Elle resta là un long moment, insensible à la pluie qui la trempait jusqu'aux os. Elle ne savait pas combien de temps s'était écoulé quand sa fidèle servante, Adèle, la trouva.
« Princesse ! Mon Dieu, que faites-vous ici ? Vous êtes glacée ! »
Adèle passa une cape sèche sur ses épaules. Jeanne ne réagit pas. Ses yeux étaient vides, fixant un point invisible dans le lointain. Elle ressemblait à une poupée de porcelaine brisée.
« Princesse, parlez-moi ! Qu'est-ce qui s'est passé ? » demanda Adèle, la voix tremblante d'inquiétude.
Jeanne ne répondit pas. Elle se laissa ramener à la calèche comme une automate. Le trajet de retour au manoir Lefevre se fit dans un silence de mort.
Lorsqu'elles arrivèrent, Antoine était dans le hall principal. Il faisait les cent pas, le visage dur et fermé. En voyant Jeanne, son expression se durcit encore plus.
« Où étais-tu ? » sa voix était glaciale. « Sophie est malade à cause de toi. Elle a de la fièvre. Sais-tu ce que tu as fait ? »
Il ne lui demanda pas pourquoi elle était trempée, ni où elle était. Il l'accusait directement, sans chercher à comprendre. Pour lui, elle était la cause de tous les maux.
Jeanne le regarda, et pour la première fois, elle ne vit pas l'homme qu'elle aimait, mais un étranger cruel. Une force nouvelle, née du désespoir, monta en elle.
« J'étais au temple, » dit-elle d'une voix rauque.
Le visage d'Antoine se crispa. « Tu nous as entendus. » Ce n'était pas une question, mais une affirmation.
« Oui, » répondit-elle simplement.
Une lueur dangereuse brilla dans ses yeux. « Si un seul mot de ce que tu as entendu sort de cette maison, je te jure, Jeanne, que non seulement ta vie sera un enfer, mais celle de ta famille aussi. Ne me pousse pas à bout. »
La menace était claire, brutale. À cet instant, le dernier fragment d'amour que Jeanne éprouvait pour lui se transforma en cendres. Un rire amer et silencieux secoua ses épaules. Elle avait tout donné pour cet homme, et en retour, il la menaçait pour protéger son amour coupable.

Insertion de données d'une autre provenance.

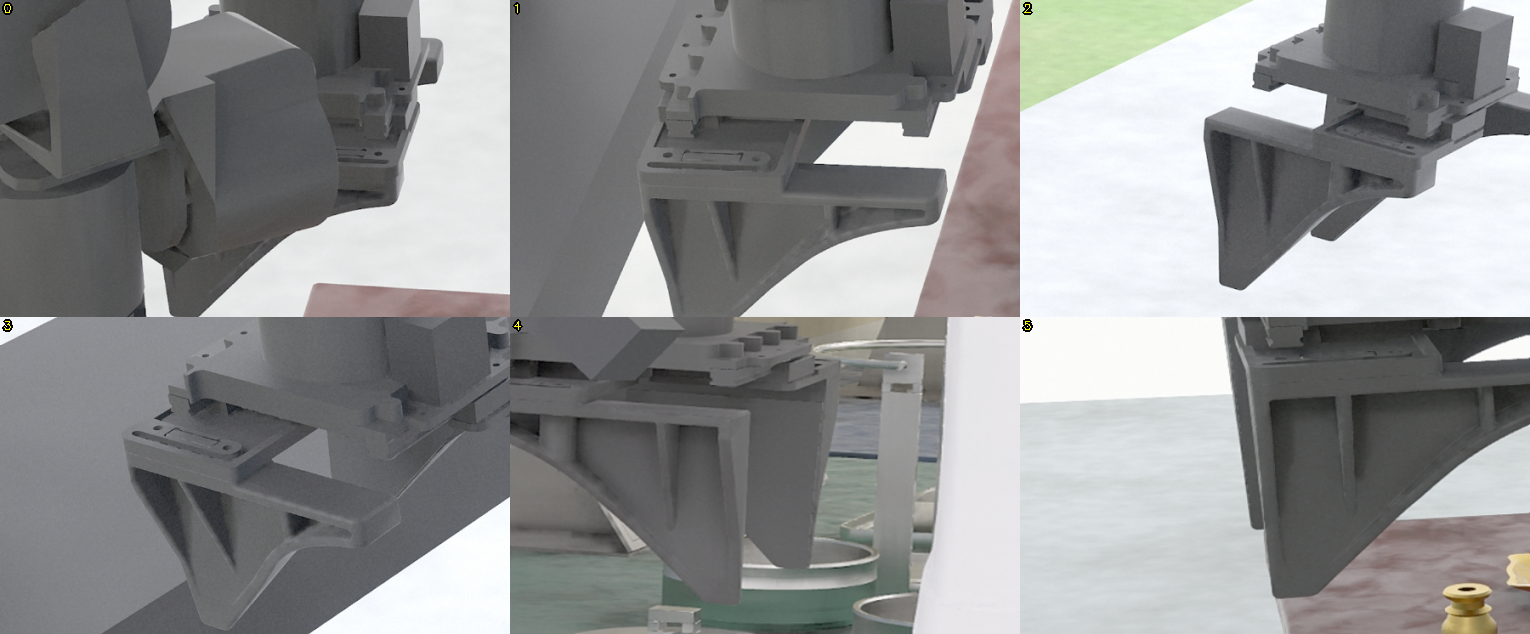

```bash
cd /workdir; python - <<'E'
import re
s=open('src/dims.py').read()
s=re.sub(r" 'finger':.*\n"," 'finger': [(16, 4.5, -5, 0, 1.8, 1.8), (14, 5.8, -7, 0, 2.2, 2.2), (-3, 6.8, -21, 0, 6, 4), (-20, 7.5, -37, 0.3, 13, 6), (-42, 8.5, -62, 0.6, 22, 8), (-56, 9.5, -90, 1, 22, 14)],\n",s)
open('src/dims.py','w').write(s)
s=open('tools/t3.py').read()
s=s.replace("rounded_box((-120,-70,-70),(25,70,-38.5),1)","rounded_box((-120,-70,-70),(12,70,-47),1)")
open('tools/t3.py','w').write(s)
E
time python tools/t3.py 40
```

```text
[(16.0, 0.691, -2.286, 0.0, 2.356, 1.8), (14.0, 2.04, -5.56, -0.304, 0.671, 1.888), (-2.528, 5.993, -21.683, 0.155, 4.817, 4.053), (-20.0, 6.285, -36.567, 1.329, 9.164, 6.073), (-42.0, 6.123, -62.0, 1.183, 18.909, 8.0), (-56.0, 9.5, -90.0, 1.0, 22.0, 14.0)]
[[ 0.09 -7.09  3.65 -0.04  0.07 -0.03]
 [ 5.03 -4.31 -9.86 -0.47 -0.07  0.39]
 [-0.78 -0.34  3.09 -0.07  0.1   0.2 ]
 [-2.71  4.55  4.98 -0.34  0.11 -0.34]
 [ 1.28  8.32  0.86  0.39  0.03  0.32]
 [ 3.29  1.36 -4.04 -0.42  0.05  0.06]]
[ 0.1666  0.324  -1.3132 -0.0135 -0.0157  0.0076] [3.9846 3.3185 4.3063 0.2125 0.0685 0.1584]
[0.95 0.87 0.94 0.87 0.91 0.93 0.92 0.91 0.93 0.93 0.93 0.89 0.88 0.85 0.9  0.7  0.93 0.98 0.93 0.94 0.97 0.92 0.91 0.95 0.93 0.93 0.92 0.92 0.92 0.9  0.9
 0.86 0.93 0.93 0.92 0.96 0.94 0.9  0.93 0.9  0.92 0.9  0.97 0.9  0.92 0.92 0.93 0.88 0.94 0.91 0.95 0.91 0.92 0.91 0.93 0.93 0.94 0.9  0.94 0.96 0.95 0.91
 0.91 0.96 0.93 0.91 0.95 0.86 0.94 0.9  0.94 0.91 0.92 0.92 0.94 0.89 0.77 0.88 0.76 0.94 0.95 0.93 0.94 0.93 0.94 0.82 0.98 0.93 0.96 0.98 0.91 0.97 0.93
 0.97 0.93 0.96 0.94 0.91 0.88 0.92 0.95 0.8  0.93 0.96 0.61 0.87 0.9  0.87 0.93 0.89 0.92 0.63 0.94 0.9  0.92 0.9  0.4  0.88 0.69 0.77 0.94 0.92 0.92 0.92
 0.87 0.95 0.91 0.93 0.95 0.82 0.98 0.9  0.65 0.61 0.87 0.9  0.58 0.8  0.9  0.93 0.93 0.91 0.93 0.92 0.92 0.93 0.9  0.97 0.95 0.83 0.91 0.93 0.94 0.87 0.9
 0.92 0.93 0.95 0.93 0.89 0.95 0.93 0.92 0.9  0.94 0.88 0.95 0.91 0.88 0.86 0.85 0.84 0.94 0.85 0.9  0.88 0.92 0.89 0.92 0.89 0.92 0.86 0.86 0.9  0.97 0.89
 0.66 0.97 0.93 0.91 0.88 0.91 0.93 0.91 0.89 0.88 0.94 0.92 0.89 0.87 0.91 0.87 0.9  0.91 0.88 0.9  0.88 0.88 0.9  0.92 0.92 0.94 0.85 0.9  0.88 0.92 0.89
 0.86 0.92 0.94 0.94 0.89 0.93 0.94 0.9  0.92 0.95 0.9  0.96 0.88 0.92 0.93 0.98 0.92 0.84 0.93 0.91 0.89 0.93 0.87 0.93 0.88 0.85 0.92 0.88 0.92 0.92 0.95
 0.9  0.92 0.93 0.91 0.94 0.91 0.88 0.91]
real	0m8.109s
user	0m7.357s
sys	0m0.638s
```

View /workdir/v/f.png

« Je comprends, » dit-elle, et son calme sembla le déconcerter.
Elle se tourna et monta dans ses appartements. Son esprit était clair. Elle ne pouvait plus rester ici. Elle allait demander le divorce. Elle allait quitter cet homme et cette maison qui n'avaient été qu'une prison dorée.
Elle commença à rassembler ses affaires, ou plutôt, le peu de choses qui lui appartenaient vraiment. Ses robes, ses bijoux, tout cela venait de la famille Lefevre. Elle ne voulait rien d'eux. Elle chercha alors la seule chose qui comptait vraiment pour elle : sa cithare. C'était un cadeau de sa mère, peu avant sa mort. C'était son bien le plus précieux.
Elle ne la trouva pas. Elle chercha partout dans sa chambre, son salon de musique. La cithare avait disparu.
Une anxiété grandissante la saisit. Elle appela Adèle.
« Adèle, ma cithare... Je ne la trouve plus. »
Adèle fronça les sourcils. « C'est étrange, Princesse. Je suis sûre qu'elle était dans le salon de musique ce matin. Mais... tout à l'heure, j'ai vu Mademoiselle Sophie en sortir. Elle avait l'air... contrariée. »
Le sang de Jeanne se glaça. Sophie. Bien sûr. C'était la seule explication.
Sans un mot, elle se dirigea vers les appartements de la mère d'Antoine, Madame Lefevre, la matriarche de la famille. C'était la seule personne qui pouvait l'aider à obtenir justice dans cette maison.
Madame Lefevre l'écouta avec une expression grave. Elle n'aimait pas les conflits et tenait par-dessus tout à la réputation de sa famille.
« Viens, nous allons parler à Sophie, » dit-elle finalement.
Elles se rendirent ensemble à la cour où vivait Sophie. La servante de Sophie essaya de leur barrer le passage, disant que sa maîtresse se reposait, mais Madame Lefevre l'écarta d'un geste autoritaire.
Elles entrèrent dans la chambre. Sophie était au lit, l'air pâle et faible. Mais Jeanne ne fut pas dupe. Ses yeux balayèrent la pièce et s'arrêtèrent sur un paravent dans un coin. Derrière, elle devina une forme sous une couverture. Une forme trop grande pour être un simple tas de vêtements. Et elle sentit une présence. Une présence familière et redoutable.
Antoine était là. Caché dans la chambre de sa maîtresse.